Determined to destroy the earth, Jove swears by the river Styx which runs through Hades. This oath binds all the gods, for in Hesiod’s Theogony 775 the punishment for breaking such an oath is severe: lying in a coma for a year, then nine more years of banishment from the company of the other deities. Later in the Metamorphoses Jove swears by Styx to Semele, and Phoebus swears to Phaethon; both learn to regret their rash promises.
The reaction of the other gods to Jove’s punishment of Lycaon resembles a senate of yes-men. At first it sounds as if the gods feel pity for humanity, but soon their selfish motives are revealed: without men they will lose their sacrifices. Jupiter claims that he wants to make the world safe for lesser divinities, nymphs, fauns, satyrs, but as we will soon see in the stories to follow, the biggest threat to pretty young nymphs are the amorous gods themselves.

Gustave Dore (1866)
The idea that the world will end by fire was a popular view among Stoics and is also found in 2 Peter 3:10. Note that if the fates so decree, even Jupiter cannot change it; Jupiter makes the same statement concerning the death of Caesar (Book 15). Fate is not so immutable in Homer; in Iliad 16.431 Zeus considers overturning Sarpedon’s fated death.
Many ancient cultures around the world have left records of a flood story, probably the earliest being the Gilgamesh Epic of ancient Babylonia (here for a comprehensive listing of flood stories). Note the imaginative language in the flood account: dolphins swimming in the forests, anchors plowing the fields. Pictures of predator and prey living peacefully together often indicate an idyllic world (Isaiah 11:6, Virgil’s 4th Eclogue), but here both wolf and lamb are swimming for their lives, united in the same terrible fate.
The cryptic oracle given to Deucalion and Pyrrha concerning their “mother’s bones” is typical of most oracles which came in the form of riddles. Humanity’s “stony” origin explains human endurance. Notice Ovid’s playfully mocking tone: “Who would believe it?” Unlike some ancient mythologists, Ovid never takes his stories too seriously. Deucalion is the son of Prometheus, who according to some sources created man from earth (Apollodorus 1.7). Pyrrha is the daughter of Epimetheus (Prometheus and Atlas’ brother) and Pandora who released all the evils into the world. Milton compares Adam and Eve to this couple (Paradise Lost 11.12).
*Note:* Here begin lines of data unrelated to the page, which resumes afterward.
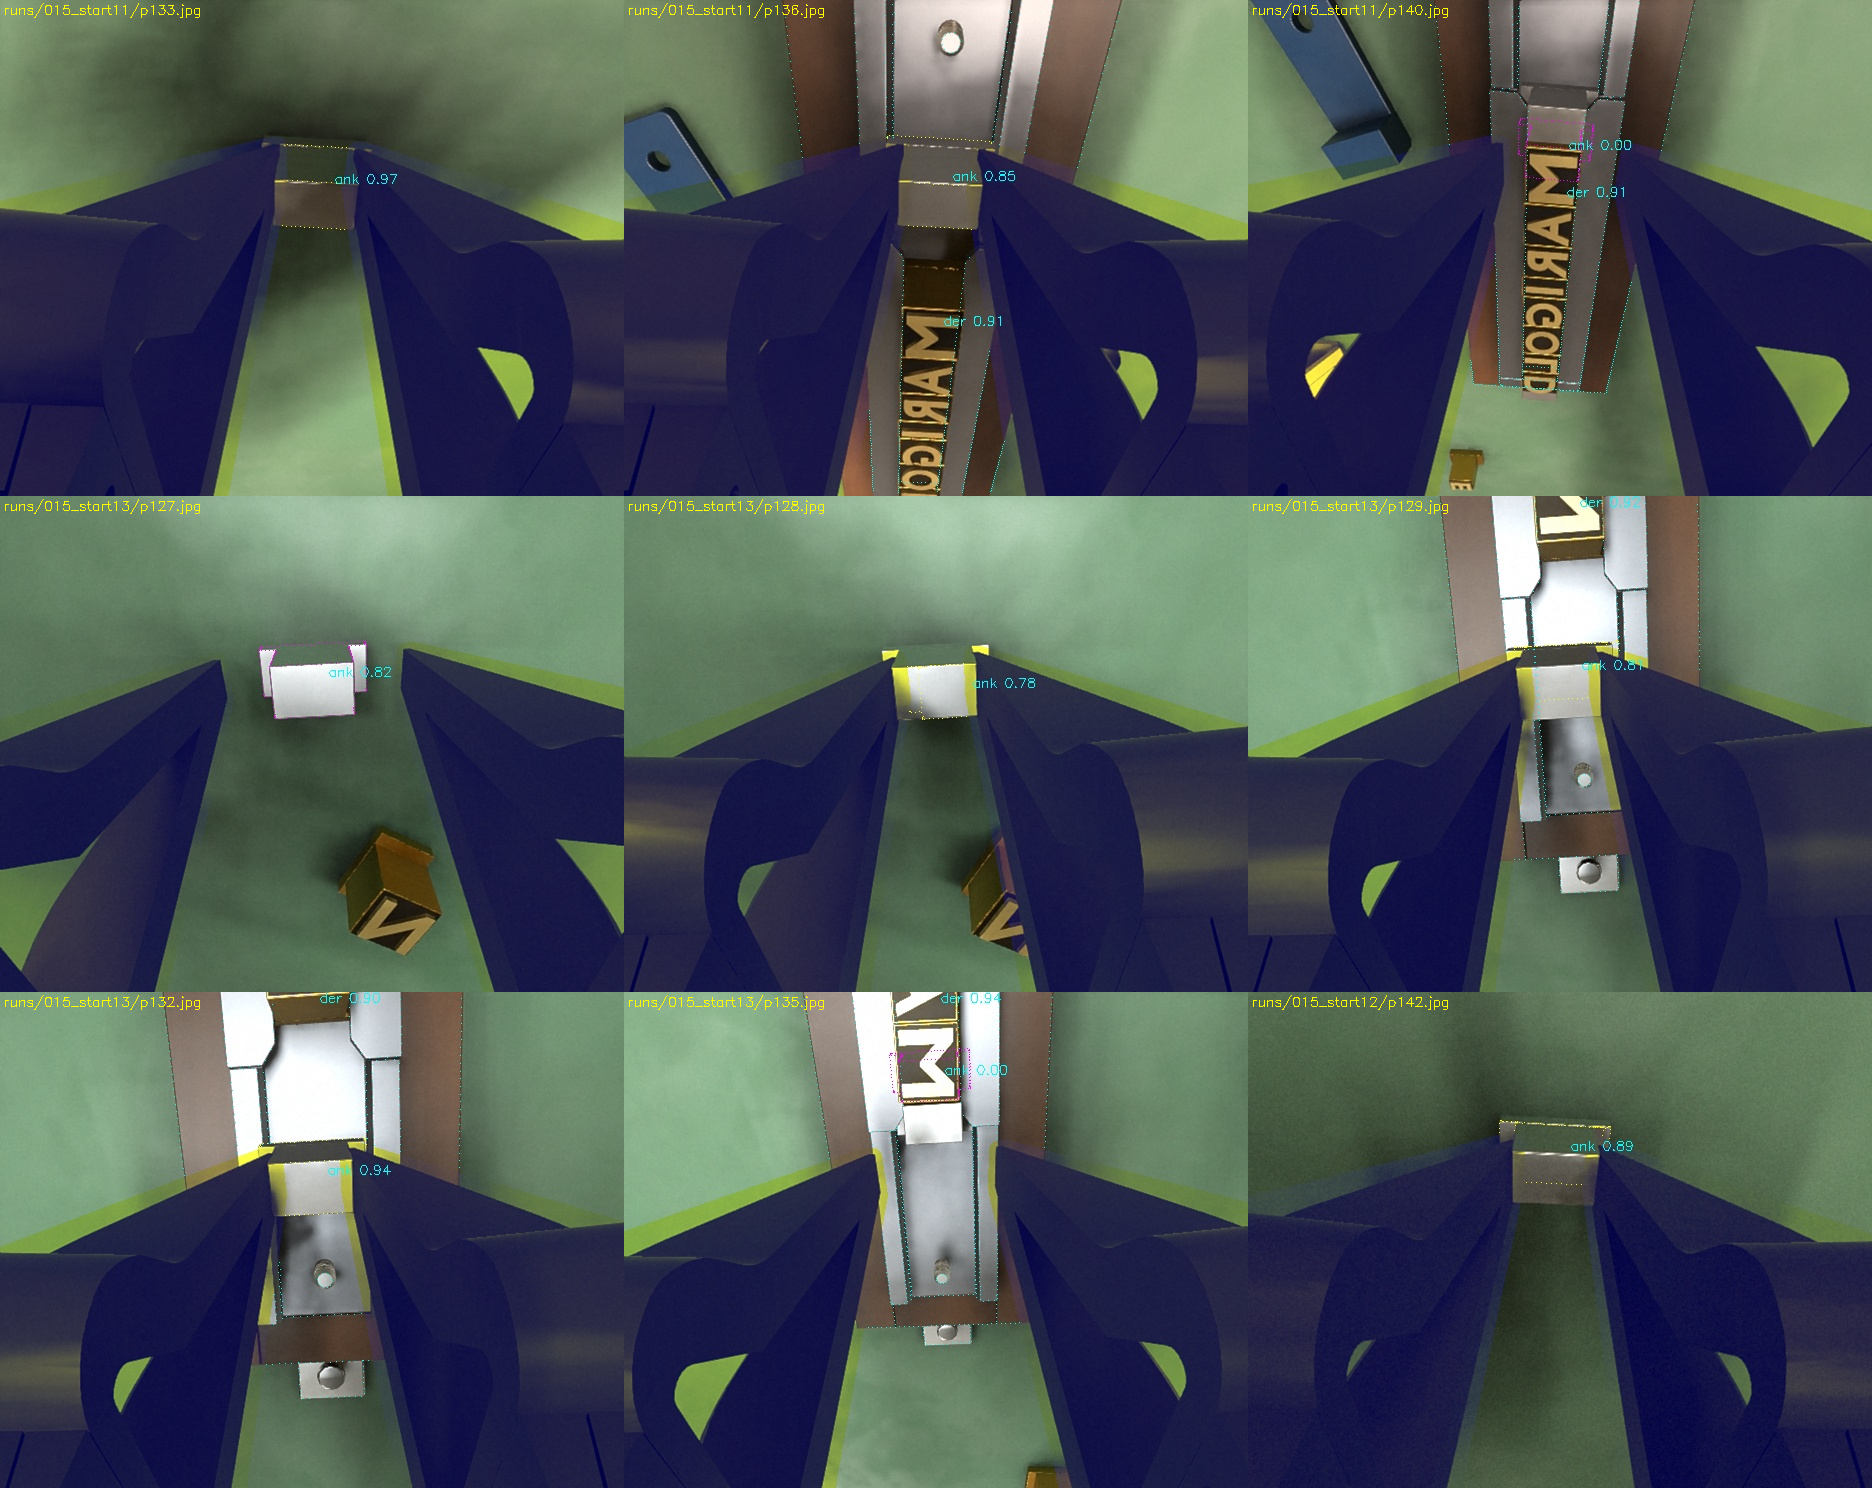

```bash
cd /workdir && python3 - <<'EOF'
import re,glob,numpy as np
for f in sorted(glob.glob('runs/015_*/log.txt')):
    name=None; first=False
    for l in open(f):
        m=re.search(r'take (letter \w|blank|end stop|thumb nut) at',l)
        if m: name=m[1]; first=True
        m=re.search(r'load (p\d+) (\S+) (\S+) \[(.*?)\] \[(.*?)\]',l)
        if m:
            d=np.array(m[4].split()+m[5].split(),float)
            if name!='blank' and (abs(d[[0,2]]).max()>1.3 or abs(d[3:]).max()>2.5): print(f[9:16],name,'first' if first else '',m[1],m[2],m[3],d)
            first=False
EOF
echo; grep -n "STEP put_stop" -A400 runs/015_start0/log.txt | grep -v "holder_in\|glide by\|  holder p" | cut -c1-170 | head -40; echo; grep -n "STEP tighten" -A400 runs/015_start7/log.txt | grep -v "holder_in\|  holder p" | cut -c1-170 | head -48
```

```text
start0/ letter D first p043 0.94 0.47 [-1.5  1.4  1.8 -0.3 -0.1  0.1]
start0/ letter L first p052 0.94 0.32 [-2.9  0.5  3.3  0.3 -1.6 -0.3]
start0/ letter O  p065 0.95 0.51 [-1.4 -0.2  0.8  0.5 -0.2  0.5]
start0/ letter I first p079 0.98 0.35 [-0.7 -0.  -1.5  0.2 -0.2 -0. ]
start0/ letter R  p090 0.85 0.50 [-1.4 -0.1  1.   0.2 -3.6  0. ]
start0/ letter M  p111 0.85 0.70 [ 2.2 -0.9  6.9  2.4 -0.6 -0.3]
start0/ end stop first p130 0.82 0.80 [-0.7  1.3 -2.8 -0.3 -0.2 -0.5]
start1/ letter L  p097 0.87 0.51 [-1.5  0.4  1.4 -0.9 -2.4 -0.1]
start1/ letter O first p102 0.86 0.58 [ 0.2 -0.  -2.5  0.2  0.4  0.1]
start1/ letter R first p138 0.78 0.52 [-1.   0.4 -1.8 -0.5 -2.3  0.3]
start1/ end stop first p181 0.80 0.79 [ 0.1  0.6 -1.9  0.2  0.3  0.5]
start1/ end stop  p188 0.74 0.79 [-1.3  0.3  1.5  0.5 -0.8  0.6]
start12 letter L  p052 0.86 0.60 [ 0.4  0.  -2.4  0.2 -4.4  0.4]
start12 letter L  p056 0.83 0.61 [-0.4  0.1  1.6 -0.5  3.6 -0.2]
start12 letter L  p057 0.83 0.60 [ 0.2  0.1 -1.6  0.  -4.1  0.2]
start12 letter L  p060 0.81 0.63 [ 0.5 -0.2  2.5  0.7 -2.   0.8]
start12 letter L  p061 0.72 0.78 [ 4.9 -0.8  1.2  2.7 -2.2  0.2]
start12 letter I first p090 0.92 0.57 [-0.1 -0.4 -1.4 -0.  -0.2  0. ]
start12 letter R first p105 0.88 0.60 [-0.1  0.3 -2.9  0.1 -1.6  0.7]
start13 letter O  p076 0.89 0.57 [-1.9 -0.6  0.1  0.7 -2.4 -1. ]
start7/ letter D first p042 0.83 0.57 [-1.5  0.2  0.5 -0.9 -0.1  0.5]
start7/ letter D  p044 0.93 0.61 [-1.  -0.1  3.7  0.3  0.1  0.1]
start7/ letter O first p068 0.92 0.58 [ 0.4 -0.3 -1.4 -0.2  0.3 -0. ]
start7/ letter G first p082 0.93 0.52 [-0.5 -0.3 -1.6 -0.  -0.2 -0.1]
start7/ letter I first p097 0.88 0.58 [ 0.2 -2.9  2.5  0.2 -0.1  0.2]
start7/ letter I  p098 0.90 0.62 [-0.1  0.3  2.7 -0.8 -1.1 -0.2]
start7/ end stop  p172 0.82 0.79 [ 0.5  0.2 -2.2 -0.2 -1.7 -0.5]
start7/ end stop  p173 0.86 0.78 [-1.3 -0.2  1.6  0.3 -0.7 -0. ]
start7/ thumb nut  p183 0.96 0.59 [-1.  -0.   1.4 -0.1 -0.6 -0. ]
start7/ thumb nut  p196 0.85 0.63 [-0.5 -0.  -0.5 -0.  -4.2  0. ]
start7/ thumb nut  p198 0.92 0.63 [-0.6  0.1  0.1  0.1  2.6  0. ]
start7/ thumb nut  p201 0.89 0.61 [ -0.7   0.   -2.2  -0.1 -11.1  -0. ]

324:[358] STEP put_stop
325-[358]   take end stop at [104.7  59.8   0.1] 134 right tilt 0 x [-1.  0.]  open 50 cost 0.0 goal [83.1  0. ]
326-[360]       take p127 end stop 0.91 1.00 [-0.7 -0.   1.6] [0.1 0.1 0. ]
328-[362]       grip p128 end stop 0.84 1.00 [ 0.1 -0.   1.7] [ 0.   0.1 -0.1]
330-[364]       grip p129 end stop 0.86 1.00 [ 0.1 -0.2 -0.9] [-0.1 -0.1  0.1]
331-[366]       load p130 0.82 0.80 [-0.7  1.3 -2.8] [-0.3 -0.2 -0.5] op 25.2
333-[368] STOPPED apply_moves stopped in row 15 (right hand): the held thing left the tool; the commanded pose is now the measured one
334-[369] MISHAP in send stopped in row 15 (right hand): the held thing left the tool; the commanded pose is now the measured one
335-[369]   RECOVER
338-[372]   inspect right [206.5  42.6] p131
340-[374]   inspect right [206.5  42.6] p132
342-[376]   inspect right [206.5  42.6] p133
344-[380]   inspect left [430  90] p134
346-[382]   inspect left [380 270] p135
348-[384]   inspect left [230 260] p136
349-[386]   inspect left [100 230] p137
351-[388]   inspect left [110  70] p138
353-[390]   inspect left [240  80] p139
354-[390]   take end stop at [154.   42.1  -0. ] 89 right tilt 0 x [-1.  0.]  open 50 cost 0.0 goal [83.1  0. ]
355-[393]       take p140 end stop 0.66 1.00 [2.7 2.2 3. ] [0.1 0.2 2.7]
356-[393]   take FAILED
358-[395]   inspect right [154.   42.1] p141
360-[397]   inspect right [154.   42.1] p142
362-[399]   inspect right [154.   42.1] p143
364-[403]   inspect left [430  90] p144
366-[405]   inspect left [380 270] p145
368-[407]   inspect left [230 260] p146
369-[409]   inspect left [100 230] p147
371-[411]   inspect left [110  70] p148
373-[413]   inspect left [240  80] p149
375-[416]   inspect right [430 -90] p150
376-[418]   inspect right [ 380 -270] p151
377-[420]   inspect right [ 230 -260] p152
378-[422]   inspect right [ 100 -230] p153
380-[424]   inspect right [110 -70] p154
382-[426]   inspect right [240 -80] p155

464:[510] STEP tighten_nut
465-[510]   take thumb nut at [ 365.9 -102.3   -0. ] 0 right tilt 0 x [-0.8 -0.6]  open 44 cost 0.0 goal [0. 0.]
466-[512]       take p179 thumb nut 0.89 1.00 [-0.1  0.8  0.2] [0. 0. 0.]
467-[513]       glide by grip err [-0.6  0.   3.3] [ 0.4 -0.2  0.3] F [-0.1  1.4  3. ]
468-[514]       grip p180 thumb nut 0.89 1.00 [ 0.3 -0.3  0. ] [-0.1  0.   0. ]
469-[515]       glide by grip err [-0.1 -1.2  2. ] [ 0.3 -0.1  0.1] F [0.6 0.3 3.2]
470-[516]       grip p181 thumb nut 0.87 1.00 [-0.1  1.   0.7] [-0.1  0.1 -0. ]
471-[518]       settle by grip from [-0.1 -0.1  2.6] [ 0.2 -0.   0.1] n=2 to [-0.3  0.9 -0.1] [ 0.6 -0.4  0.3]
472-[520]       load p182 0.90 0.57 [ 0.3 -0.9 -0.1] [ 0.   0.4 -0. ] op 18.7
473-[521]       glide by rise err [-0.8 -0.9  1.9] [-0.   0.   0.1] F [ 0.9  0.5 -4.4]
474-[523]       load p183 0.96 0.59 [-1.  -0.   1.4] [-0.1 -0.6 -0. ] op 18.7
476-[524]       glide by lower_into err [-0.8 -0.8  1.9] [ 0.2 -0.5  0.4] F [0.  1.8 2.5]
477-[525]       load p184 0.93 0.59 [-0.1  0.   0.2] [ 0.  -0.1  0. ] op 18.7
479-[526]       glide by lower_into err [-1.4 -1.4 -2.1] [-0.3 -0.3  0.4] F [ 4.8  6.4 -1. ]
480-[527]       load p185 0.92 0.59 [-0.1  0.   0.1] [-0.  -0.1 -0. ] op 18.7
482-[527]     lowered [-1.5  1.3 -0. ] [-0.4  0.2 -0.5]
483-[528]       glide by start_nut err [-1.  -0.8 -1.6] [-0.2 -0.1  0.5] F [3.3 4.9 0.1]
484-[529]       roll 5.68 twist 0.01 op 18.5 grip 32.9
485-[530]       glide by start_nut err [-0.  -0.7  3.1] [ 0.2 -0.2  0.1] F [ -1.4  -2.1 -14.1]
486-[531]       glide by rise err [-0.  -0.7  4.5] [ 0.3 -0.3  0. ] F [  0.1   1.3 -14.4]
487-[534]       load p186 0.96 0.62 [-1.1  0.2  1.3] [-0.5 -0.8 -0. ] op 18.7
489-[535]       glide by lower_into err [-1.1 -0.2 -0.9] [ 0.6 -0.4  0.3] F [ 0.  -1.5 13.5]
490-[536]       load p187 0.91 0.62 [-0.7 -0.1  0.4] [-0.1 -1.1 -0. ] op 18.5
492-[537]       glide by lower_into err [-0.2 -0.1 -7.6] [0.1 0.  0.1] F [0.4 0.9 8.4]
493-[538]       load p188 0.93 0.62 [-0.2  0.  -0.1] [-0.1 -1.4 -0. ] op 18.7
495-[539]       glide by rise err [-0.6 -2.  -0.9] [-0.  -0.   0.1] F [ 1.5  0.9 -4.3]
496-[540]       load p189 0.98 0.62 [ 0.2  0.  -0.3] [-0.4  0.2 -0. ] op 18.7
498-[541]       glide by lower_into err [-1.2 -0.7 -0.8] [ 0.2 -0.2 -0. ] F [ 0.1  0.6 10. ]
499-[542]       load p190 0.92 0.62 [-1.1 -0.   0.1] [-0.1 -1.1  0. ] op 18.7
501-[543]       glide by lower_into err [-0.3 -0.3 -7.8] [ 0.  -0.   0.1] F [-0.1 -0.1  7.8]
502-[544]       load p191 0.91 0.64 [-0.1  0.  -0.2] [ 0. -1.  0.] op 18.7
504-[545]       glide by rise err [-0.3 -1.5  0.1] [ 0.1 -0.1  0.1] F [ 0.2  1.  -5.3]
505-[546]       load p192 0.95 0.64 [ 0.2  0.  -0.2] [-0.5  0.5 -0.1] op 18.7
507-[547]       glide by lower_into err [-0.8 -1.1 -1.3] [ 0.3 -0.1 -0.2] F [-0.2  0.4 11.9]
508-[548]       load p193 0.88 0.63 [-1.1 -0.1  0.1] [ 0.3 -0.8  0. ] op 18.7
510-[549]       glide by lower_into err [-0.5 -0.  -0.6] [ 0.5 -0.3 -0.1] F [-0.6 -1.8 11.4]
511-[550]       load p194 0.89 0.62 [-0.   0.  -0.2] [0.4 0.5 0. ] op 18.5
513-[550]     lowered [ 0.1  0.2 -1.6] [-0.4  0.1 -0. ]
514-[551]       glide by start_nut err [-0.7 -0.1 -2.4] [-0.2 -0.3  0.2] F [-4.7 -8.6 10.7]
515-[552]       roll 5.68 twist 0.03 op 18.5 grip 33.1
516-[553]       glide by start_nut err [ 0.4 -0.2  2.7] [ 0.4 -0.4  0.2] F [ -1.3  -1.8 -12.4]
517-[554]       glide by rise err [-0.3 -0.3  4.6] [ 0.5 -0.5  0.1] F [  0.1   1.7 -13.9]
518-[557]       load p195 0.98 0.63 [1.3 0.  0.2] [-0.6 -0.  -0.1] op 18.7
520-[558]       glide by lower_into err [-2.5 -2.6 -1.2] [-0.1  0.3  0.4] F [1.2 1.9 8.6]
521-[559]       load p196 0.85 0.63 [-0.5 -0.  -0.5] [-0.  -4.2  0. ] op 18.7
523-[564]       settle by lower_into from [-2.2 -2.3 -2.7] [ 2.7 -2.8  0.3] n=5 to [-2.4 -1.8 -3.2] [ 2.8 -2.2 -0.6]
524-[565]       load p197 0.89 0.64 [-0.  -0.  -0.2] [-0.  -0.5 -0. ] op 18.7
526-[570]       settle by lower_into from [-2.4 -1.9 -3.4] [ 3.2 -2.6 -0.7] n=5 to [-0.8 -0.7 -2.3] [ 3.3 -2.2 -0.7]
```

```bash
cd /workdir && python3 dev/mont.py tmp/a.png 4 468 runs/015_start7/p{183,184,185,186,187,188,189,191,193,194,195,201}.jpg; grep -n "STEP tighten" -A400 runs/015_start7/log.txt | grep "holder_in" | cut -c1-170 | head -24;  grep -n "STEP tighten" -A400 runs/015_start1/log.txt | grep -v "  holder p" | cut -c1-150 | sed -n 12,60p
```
Deucalion’s home, Mt. Parnassus, overlooks the sight which later became Delphi, the center for oracular prophecy in the ancient world. Ovid briefly provides the origin of the Pythian games at Delphi, in honor of Apollo killing the giant serpent/dragon. The games, second only to the Olympic contests, were celebrated every four years from 586 BC to 394 AD. Notice how we “slide” easily from an account of creatures born after the flood to the Pythian legend to Apollo chasing after Daphne. Ovid enjoys these unpredictable transitions.